= Anjali Chandrashekar =

Indian-American artist (born c.1993)

Anjali Chandrashekar (born c. 1993) has been an artist since age 16. She works and raises funds for natural calamities, child abuse, and rehabilitation for underprivileged children through her artistic creations.

==Work==

In 2008, at an International Diabetes Charity, she raised around $5000 for providing insulin to poverty stricken diabetic children.

Chandrashekar won the third prize at the United Nations Poster for Peace Contest. She received the award at the U.N. Headquarters in New York on 3 May 2016. She said, "nuclear disarmament is usually spoken about on such a high level and I believe that art has the power to humanize some of the most pressing issues that the world faces today."

The artist was only 10 years old when she founded Picture It, a non-governmental organisation that uses imagery to raise awareness and funds for various health, humanitarian and environmental causes.

She primarily uses her work to benefit underprivileged children.
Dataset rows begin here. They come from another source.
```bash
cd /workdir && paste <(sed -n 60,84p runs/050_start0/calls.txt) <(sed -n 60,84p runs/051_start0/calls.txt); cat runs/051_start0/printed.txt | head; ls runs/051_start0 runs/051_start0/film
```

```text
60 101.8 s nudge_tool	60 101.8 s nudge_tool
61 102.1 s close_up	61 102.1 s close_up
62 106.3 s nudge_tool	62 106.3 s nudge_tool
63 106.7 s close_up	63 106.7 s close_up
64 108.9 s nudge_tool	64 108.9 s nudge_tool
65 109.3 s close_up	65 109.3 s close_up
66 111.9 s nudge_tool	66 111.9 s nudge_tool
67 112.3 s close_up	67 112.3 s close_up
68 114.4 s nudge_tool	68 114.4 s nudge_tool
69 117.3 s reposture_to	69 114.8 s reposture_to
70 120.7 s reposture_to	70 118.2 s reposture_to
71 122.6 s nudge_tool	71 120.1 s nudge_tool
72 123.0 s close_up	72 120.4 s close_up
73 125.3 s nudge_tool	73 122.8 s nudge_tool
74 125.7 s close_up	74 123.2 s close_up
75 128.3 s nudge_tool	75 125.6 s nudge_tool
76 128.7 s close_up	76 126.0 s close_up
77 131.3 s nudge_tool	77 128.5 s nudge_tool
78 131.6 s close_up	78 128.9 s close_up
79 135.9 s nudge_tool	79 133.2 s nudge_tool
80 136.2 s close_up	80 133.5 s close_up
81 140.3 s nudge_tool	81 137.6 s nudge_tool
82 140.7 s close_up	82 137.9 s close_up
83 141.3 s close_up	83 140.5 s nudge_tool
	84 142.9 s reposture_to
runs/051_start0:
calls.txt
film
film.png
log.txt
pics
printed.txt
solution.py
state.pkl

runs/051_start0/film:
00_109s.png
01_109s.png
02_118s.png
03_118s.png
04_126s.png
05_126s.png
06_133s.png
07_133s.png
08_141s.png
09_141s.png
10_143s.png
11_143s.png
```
She uses her art to raise funds for causes like diabetes, dialysis, rehabilitation, child abuse, and cerebral palsy.

Chandrashekar is a British Council Global Changemaker, and represented the Global Changemaker programme at the Economic Forum in 2011. She was the youngest representative, and one of five selected from a pool of over 1500 applicants.

In 2022, Chandrashekar was named to the Forbes 30 Under 30 as one of the first South Asian cartoonists to be published in The New Yorker.

==Personal life==
Chandrashekar is from Chennai, but she lives in New York City.